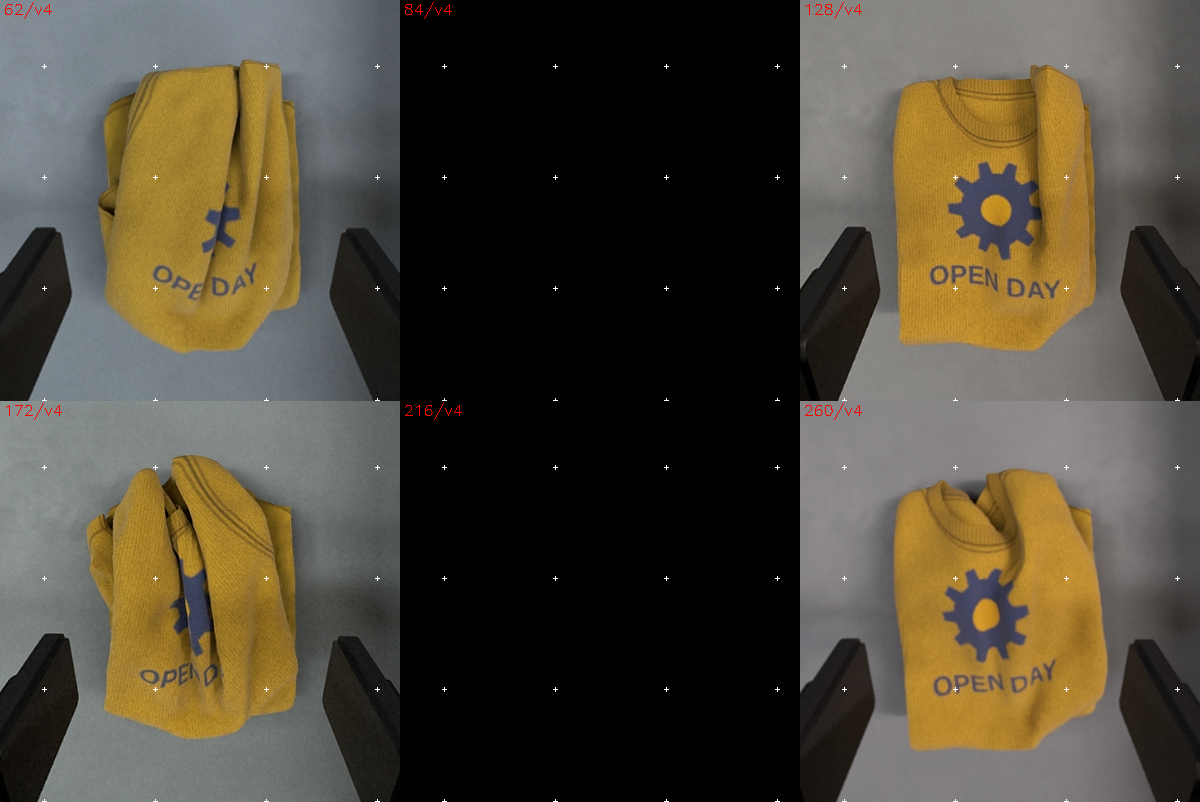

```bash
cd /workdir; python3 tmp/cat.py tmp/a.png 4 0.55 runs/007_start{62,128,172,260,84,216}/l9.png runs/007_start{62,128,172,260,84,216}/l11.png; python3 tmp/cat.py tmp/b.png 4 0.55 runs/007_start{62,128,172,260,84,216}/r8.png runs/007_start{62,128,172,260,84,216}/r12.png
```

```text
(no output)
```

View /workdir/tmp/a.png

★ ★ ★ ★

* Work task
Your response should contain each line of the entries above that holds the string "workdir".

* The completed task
cd /workdir; python3 tmp/cat.py tmp/a.png 4 0.55 runs/007_start{62,128,172,260,84,216}/l9.png runs/007_start{62,128,172,260,84,216}/l11.png; python3 tmp/cat.py tmp/b.png 4 0.55 runs/007_start{62,128,172,260,84,216}/r8.png runs/007_start{62,128,172,260,84,216}/r12.png
View /workdir/tmp/a.png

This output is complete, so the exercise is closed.